Today, GetintheLoop is in 90 centres coast to coast, with 300,000 users and 10,000 businesses. If you travel to another province and want to support the small local businesses there, GetintheLoop makes it possible.

GetintheLoop in Northumberland and Bay of Quinte can boast more than 2,000 local members and more than 100 businesses.

“Our clients use GetintheLoop in the effort to grow their customer base and drive more customer loyalty, while increasing spend in their business,” Wilkes said.

He was delighted to hear recently that GetintheLoop has the endorsement of Canadian television and netcasting personality Amber Mac (best-selling author, keynote speaker and former co-host of BNN's App Central and Bloomberg Brink) when she named it one of four apps for a health 2021.

“It’s like having your local main street or favourite shopping neighbourhood in the palm of your hand,” she stated.

While this model offers a good match-up between business and customer, with benefits for both, Wilkes also likes the potential for give-back offers for the community at large – setting aside a portion of sales for one day to help sponsor a soccer team, giving away a free coffee to a homeless person for every 10 coffees purchased, donating a coat to a women's shelter for every coat sold.

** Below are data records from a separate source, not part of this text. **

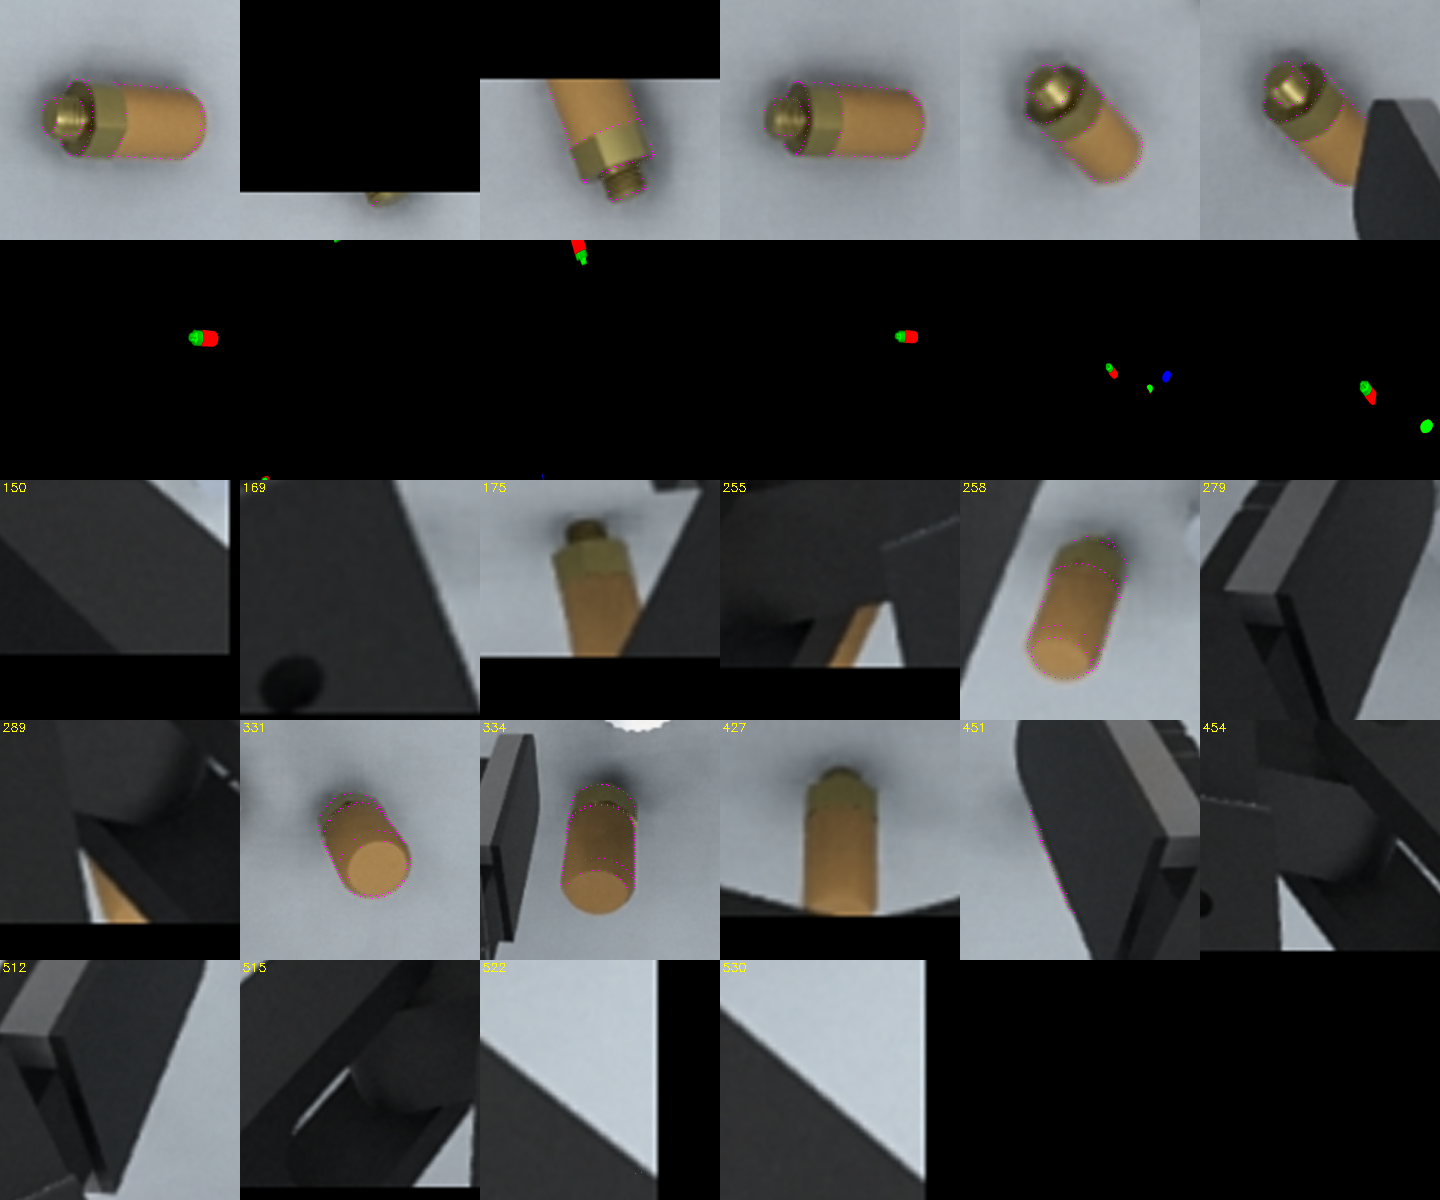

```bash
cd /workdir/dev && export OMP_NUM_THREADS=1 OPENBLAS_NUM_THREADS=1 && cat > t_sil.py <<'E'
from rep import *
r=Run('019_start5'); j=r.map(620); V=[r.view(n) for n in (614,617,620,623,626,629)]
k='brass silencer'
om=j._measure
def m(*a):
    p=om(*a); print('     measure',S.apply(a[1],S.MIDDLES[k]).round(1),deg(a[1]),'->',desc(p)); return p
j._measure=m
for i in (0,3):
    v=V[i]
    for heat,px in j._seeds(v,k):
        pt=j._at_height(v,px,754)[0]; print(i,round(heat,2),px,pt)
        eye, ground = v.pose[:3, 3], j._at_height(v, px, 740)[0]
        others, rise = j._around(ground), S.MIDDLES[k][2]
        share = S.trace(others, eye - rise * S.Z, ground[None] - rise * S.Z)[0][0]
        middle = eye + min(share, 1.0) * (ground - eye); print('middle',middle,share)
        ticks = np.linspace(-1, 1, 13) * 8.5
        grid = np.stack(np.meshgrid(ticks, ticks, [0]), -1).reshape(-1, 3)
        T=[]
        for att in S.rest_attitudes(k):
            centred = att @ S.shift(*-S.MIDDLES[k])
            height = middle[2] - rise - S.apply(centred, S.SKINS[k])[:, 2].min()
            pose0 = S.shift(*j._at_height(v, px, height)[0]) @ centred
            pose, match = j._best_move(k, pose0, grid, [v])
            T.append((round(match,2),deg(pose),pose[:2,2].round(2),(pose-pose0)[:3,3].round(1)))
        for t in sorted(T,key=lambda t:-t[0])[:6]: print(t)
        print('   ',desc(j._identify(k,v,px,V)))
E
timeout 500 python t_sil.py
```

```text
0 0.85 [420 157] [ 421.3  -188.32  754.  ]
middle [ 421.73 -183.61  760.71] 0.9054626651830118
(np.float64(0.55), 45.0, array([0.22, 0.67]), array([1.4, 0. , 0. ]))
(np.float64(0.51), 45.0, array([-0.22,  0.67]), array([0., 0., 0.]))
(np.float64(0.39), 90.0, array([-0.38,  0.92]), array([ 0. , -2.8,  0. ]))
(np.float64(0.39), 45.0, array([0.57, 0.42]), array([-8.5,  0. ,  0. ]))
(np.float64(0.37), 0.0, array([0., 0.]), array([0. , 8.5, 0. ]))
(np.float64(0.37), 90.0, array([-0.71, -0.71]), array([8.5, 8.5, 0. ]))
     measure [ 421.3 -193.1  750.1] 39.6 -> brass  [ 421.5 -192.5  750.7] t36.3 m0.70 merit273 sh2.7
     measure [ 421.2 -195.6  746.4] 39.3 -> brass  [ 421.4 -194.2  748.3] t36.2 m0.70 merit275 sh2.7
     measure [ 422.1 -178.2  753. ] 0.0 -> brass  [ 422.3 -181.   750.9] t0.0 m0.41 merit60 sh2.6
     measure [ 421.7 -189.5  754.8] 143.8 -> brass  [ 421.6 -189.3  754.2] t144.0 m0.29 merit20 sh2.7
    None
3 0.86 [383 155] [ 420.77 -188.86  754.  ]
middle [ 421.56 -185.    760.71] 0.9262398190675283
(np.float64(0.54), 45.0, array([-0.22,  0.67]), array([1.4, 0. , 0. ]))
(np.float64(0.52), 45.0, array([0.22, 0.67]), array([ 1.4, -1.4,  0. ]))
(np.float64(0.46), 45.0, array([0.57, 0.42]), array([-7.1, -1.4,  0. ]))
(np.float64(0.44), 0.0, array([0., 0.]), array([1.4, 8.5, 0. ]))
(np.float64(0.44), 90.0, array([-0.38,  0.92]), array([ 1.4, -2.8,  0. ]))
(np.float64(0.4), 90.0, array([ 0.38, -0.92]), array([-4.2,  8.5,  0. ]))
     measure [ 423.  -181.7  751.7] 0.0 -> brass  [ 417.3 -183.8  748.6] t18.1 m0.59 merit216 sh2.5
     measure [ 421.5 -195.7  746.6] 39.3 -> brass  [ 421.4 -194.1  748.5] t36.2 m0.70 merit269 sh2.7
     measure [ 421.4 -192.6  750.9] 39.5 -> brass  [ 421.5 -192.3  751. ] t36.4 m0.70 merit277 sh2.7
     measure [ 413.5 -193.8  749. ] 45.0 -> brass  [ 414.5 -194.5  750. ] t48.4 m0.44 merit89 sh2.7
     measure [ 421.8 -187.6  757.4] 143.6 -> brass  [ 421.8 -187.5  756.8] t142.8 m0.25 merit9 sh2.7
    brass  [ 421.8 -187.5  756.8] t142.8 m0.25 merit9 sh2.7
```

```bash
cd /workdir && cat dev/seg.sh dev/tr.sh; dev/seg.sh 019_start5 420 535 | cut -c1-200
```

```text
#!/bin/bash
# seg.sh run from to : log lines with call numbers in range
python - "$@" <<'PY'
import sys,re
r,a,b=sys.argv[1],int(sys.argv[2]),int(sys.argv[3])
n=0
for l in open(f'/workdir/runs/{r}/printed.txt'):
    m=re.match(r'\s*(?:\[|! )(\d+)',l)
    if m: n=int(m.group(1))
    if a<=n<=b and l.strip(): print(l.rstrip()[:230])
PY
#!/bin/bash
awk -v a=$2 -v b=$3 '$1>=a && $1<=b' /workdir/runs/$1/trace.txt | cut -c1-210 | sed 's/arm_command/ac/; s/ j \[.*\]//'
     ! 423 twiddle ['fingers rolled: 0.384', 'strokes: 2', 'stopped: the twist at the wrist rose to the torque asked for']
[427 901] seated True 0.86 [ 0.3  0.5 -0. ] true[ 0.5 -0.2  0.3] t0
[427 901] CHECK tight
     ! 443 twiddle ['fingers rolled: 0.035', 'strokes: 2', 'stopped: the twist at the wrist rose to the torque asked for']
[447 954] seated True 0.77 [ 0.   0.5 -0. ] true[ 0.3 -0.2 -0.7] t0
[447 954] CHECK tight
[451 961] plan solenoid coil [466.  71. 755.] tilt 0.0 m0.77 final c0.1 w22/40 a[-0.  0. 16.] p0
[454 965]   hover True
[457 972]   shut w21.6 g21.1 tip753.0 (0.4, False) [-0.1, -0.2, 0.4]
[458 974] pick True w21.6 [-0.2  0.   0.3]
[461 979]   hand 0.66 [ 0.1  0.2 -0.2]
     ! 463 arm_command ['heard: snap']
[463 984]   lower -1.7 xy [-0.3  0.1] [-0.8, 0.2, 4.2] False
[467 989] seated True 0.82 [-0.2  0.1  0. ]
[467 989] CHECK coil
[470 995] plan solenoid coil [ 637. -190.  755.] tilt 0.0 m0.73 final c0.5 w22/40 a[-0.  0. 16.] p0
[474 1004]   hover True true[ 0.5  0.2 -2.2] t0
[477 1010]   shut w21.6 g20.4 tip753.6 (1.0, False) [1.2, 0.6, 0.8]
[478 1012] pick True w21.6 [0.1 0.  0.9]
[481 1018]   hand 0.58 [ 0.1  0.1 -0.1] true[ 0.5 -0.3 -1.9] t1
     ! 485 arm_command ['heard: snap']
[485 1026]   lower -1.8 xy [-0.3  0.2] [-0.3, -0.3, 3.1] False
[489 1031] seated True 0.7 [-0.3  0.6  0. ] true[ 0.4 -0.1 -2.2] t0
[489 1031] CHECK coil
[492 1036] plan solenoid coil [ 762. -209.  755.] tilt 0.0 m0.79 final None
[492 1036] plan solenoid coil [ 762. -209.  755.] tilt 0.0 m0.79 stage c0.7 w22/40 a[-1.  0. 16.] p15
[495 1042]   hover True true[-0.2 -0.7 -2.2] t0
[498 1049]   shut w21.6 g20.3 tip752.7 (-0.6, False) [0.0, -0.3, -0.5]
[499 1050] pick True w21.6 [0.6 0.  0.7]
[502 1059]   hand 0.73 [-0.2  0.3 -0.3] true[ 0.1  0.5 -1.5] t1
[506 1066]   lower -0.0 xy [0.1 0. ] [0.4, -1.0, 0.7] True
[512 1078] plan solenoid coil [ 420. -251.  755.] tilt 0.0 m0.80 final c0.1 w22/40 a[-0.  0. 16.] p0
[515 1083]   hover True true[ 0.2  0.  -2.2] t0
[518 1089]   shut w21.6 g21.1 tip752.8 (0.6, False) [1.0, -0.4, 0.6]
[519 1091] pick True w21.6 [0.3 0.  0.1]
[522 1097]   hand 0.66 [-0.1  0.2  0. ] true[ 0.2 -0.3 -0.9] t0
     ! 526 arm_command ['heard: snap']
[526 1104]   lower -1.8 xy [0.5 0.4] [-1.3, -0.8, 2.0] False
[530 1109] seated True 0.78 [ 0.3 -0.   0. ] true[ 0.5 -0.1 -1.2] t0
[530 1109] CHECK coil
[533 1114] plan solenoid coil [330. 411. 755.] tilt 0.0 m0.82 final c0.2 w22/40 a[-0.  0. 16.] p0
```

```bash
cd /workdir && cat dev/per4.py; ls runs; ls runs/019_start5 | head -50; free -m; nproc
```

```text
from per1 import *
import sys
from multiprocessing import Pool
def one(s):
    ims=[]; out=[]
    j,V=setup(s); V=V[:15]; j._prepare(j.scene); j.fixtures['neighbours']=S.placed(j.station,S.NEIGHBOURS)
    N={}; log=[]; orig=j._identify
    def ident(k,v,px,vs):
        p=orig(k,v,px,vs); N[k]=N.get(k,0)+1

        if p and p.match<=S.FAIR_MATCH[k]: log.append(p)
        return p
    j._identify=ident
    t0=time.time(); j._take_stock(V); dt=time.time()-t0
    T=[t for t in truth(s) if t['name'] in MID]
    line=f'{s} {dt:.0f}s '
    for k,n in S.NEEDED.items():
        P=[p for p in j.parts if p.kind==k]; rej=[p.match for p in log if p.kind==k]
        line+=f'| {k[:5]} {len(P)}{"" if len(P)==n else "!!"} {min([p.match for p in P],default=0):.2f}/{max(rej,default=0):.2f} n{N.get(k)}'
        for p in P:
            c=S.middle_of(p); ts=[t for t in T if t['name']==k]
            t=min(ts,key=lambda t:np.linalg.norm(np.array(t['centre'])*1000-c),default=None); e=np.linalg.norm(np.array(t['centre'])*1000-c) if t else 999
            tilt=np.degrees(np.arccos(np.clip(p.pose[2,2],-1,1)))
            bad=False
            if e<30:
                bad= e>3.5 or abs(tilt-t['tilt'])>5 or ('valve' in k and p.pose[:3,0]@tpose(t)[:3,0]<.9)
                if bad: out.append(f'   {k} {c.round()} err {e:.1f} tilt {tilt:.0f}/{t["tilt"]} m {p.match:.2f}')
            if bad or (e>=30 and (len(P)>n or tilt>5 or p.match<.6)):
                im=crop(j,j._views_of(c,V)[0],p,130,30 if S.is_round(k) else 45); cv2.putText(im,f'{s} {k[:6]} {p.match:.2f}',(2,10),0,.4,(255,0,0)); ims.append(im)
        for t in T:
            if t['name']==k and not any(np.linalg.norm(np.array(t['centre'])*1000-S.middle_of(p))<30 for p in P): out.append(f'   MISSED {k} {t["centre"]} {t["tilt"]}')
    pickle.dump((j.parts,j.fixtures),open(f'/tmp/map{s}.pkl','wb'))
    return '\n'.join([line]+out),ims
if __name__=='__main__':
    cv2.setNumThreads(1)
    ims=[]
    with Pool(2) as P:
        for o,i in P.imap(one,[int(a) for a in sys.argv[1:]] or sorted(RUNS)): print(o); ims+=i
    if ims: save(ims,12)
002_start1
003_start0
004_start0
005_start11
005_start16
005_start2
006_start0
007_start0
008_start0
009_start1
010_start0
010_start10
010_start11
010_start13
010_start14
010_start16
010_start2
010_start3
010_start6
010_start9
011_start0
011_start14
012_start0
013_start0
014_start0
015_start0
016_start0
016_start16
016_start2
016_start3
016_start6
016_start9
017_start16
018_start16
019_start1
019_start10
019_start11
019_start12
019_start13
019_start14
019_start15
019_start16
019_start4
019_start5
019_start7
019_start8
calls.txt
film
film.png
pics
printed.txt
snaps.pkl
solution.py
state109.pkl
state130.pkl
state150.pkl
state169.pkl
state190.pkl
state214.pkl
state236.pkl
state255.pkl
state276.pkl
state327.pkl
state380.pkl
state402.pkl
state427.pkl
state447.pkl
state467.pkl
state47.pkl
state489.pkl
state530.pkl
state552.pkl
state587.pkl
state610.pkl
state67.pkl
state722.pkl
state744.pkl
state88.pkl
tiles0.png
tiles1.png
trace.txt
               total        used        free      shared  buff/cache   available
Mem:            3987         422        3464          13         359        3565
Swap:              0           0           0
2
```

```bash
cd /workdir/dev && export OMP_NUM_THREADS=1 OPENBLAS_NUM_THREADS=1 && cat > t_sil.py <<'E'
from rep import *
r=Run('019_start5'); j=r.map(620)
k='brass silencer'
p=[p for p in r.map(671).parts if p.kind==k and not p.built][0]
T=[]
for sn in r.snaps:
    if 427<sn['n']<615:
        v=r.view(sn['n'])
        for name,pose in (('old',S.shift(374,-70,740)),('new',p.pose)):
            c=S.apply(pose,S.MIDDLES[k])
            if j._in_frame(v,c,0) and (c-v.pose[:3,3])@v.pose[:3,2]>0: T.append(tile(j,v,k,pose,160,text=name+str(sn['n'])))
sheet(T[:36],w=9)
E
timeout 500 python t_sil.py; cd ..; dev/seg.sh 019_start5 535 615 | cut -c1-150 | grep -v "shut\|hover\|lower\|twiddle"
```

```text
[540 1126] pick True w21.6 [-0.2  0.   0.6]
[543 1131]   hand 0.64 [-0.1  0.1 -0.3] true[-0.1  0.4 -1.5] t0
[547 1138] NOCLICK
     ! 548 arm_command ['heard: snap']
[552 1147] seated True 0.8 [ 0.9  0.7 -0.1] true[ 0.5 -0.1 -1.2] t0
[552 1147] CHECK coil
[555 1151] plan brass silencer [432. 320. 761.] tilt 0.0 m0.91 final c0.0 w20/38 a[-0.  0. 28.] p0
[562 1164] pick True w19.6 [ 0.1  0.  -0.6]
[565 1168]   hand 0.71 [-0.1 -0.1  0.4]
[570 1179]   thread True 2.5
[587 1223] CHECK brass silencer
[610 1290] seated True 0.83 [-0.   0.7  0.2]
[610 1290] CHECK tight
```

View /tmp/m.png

Giving back has been a way of life for Wilkes, head coach of the local Breast Cancer Survivor Thrivers dragon-boat team. Part of their practice sessions was to paddle out at sunset and take a moment to be grateful – for living in such a great community, for overcoming health challenges.

Though the team has had to forego practices during the pandemic, Wilkes is involved in other projects. He was recently part of a group that set up a trailer in Victoria Park before Christmas to offer kids a scavenger hunt.

The potential for supporting the wider community is obviously something he likes about GetintheLoop.

“We are local too and want to see all of our local businesses continuing to thrive.,” he said.

“At the end of the day, when a community is economically healthy, there's so much more positivity, so much positive energy. When we are not, and we see things boarded up, the negativity hits. Our belief is supporting the economic success of small businesses in Northumberland and connecting them with like-minded consumers.

“That is my fundamental belief. My partners and staff share that belief with me, and we are looking for more people that share that belief.”